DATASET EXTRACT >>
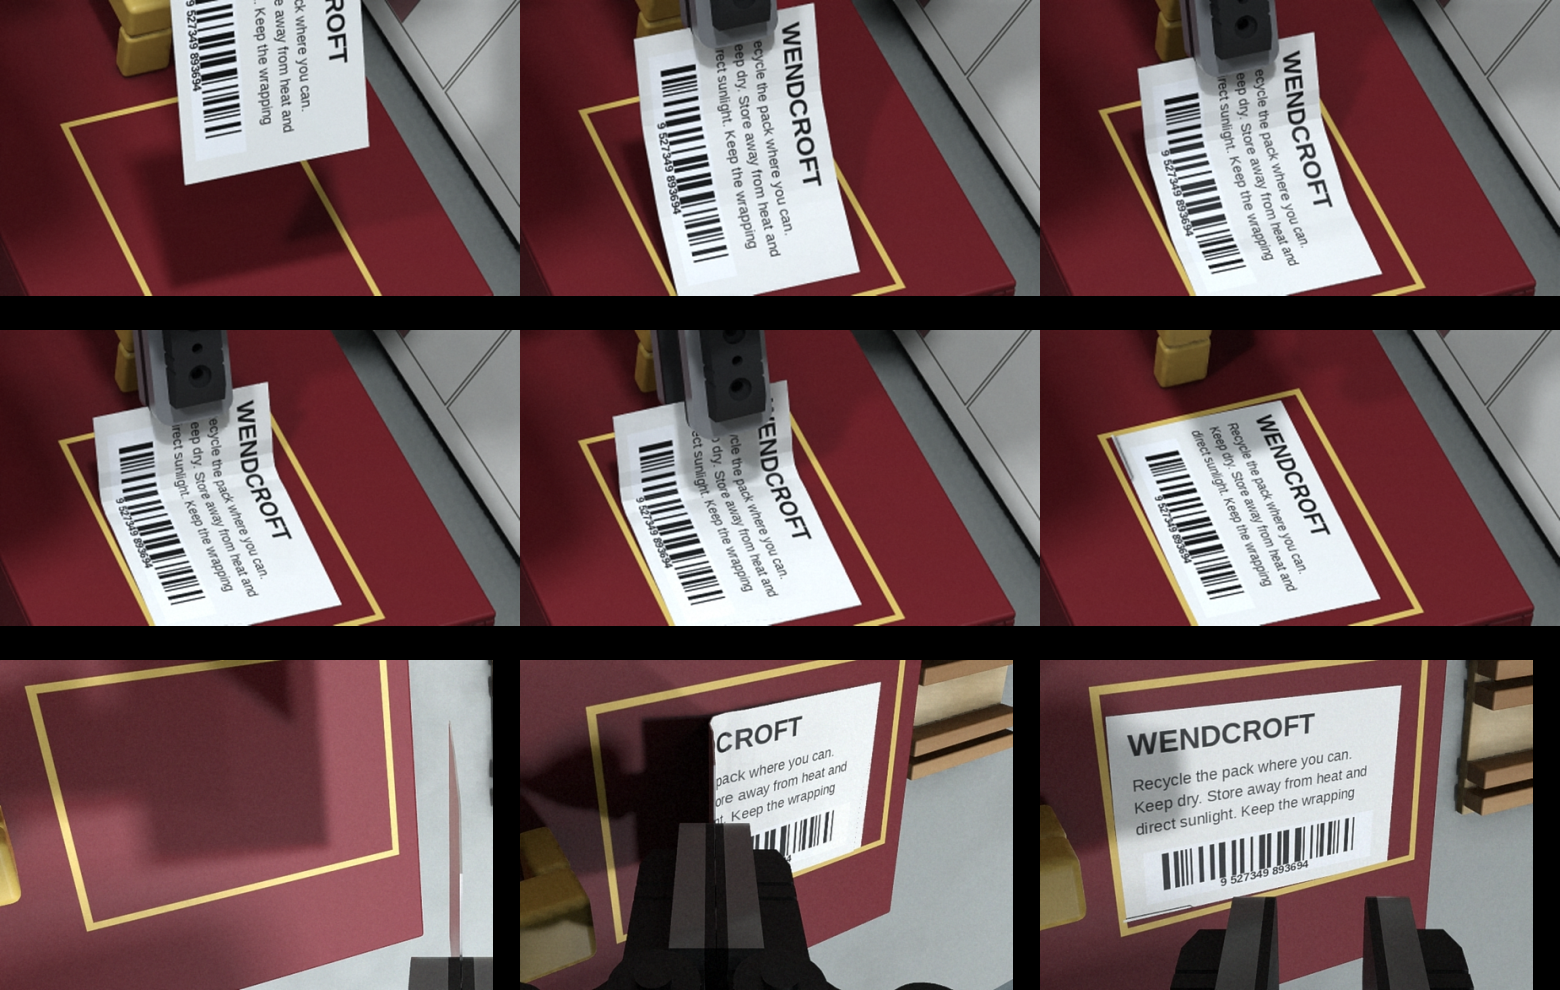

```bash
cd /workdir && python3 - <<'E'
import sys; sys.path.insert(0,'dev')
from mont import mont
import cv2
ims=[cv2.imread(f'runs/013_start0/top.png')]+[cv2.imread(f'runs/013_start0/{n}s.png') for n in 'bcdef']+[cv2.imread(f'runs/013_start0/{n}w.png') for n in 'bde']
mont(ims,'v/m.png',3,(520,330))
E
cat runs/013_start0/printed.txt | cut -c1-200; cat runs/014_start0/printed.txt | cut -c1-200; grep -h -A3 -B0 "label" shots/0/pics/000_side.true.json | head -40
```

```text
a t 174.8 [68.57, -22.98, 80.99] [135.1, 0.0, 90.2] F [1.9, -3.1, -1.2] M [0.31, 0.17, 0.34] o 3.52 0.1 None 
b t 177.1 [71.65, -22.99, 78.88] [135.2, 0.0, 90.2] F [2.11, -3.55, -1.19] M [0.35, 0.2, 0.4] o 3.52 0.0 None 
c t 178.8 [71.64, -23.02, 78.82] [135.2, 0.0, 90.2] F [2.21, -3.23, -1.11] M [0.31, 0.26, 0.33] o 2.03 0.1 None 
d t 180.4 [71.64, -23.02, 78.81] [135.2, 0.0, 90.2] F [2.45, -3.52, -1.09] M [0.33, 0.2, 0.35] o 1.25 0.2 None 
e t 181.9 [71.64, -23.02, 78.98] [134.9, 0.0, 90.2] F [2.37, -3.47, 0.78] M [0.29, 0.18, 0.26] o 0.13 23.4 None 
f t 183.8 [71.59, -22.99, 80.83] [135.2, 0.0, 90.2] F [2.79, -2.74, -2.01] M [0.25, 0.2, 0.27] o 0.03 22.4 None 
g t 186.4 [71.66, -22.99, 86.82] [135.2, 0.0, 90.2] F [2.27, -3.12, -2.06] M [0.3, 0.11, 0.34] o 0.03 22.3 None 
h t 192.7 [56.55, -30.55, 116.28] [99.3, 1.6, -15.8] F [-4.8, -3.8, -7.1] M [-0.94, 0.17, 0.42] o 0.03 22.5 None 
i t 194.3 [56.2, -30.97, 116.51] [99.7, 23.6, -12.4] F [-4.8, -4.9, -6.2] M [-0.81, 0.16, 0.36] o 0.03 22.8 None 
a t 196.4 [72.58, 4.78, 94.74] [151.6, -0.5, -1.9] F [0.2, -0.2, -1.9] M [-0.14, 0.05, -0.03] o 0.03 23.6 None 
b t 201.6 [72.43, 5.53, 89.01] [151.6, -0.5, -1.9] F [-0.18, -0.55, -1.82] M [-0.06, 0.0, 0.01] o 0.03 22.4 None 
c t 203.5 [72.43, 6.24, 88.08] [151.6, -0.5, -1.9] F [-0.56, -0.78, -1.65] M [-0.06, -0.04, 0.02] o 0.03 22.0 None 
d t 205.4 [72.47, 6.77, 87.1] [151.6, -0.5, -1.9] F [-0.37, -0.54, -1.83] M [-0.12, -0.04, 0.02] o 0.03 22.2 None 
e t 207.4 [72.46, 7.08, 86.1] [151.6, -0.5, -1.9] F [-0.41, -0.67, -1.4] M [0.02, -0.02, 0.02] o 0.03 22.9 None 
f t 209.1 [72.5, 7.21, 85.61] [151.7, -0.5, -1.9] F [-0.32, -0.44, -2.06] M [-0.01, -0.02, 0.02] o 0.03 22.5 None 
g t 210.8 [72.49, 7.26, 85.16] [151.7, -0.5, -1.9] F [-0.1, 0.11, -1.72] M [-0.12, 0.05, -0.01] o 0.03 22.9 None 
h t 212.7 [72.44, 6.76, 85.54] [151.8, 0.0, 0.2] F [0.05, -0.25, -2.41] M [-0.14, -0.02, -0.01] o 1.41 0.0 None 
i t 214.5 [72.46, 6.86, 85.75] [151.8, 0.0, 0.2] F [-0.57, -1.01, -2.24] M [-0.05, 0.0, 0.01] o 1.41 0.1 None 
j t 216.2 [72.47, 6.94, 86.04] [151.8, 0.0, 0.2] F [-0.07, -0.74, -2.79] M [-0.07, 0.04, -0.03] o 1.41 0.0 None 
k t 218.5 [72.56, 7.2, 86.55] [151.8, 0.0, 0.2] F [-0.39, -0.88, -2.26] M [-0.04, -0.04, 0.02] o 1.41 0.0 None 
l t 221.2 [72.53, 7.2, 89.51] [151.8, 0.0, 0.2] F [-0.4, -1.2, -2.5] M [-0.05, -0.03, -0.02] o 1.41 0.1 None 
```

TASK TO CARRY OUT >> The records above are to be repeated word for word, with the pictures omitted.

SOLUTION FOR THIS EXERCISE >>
```bash
cd /workdir && python3 - <<'E'
import sys; sys.path.insert(0,'dev')
from mont import mont
import cv2
ims=[cv2.imread(f'runs/013_start0/top.png')]+[cv2.imread(f'runs/013_start0/{n}s.png') for n in 'bcdef']+[cv2.imread(f'runs/013_start0/{n}w.png') for n in 'bde']
mont(ims,'v/m.png',3,(520,330))
E
cat runs/013_start0/printed.txt | cut -c1-200; cat runs/014_start0/printed.txt | cut -c1-200; grep -h -A3 -B0 "label" shots/0/pics/000_side.true.json | head -40
```

```text
a t 174.8 [68.57, -22.98, 80.99] [135.1, 0.0, 90.2] F [1.9, -3.1, -1.2] M [0.31, 0.17, 0.34] o 3.52 0.1 None 
b t 177.1 [71.65, -22.99, 78.88] [135.2, 0.0, 90.2] F [2.11, -3.55, -1.19] M [0.35, 0.2, 0.4] o 3.52 0.0 None 
c t 178.8 [71.64, -23.02, 78.82] [135.2, 0.0, 90.2] F [2.21, -3.23, -1.11] M [0.31, 0.26, 0.33] o 2.03 0.1 None 
d t 180.4 [71.64, -23.02, 78.81] [135.2, 0.0, 90.2] F [2.45, -3.52, -1.09] M [0.33, 0.2, 0.35] o 1.25 0.2 None 
e t 181.9 [71.64, -23.02, 78.98] [134.9, 0.0, 90.2] F [2.37, -3.47, 0.78] M [0.29, 0.18, 0.26] o 0.13 23.4 None 
f t 183.8 [71.59, -22.99, 80.83] [135.2, 0.0, 90.2] F [2.79, -2.74, -2.01] M [0.25, 0.2, 0.27] o 0.03 22.4 None 
g t 186.4 [71.66, -22.99, 86.82] [135.2, 0.0, 90.2] F [2.27, -3.12, -2.06] M [0.3, 0.11, 0.34] o 0.03 22.3 None 
h t 192.7 [56.55, -30.55, 116.28] [99.3, 1.6, -15.8] F [-4.8, -3.8, -7.1] M [-0.94, 0.17, 0.42] o 0.03 22.5 None 
i t 194.3 [56.2, -30.97, 116.51] [99.7, 23.6, -12.4] F [-4.8, -4.9, -6.2] M [-0.81, 0.16, 0.36] o 0.03 22.8 None 
a t 196.4 [72.58, 4.78, 94.74] [151.6, -0.5, -1.9] F [0.2, -0.2, -1.9] M [-0.14, 0.05, -0.03] o 0.03 23.6 None 
b t 201.6 [72.43, 5.53, 89.01] [151.6, -0.5, -1.9] F [-0.18, -0.55, -1.82] M [-0.06, 0.0, 0.01] o 0.03 22.4 None 
c t 203.5 [72.43, 6.24, 88.08] [151.6, -0.5, -1.9] F [-0.56, -0.78, -1.65] M [-0.06, -0.04, 0.02] o 0.03 22.0 None 
d t 205.4 [72.47, 6.77, 87.1] [151.6, -0.5, -1.9] F [-0.37, -0.54, -1.83] M [-0.12, -0.04, 0.02] o 0.03 22.2 None 
e t 207.4 [72.46, 7.08, 86.1] [151.6, -0.5, -1.9] F [-0.41, -0.67, -1.4] M [0.02, -0.02, 0.02] o 0.03 22.9 None 
f t 209.1 [72.5, 7.21, 85.61] [151.7, -0.5, -1.9] F [-0.32, -0.44, -2.06] M [-0.01, -0.02, 0.02] o 0.03 22.5 None 
g t 210.8 [72.49, 7.26, 85.16] [151.7, -0.5, -1.9] F [-0.1, 0.11, -1.72] M [-0.12, 0.05, -0.01] o 0.03 22.9 None 
h t 212.7 [72.44, 6.76, 85.54] [151.8, 0.0, 0.2] F [0.05, -0.25, -2.41] M [-0.14, -0.02, -0.01] o 1.41 0.0 None 
i t 214.5 [72.46, 6.86, 85.75] [151.8, 0.0, 0.2] F [-0.57, -1.01, -2.24] M [-0.05, 0.0, 0.01] o 1.41 0.1 None 
j t 216.2 [72.47, 6.94, 86.04] [151.8, 0.0, 0.2] F [-0.07, -0.74, -2.79] M [-0.07, 0.04, -0.03] o 1.41 0.0 None 
k t 218.5 [72.56, 7.2, 86.55] [151.8, 0.0, 0.2] F [-0.39, -0.88, -2.26] M [-0.04, -0.04, 0.02] o 1.41 0.0 None 
l t 221.2 [72.53, 7.2, 89.51] [151.8, 0.0, 0.2] F [-0.4, -1.2, -2.5] M [-0.05, -0.03, -0.02] o 1.41 0.1 None 
```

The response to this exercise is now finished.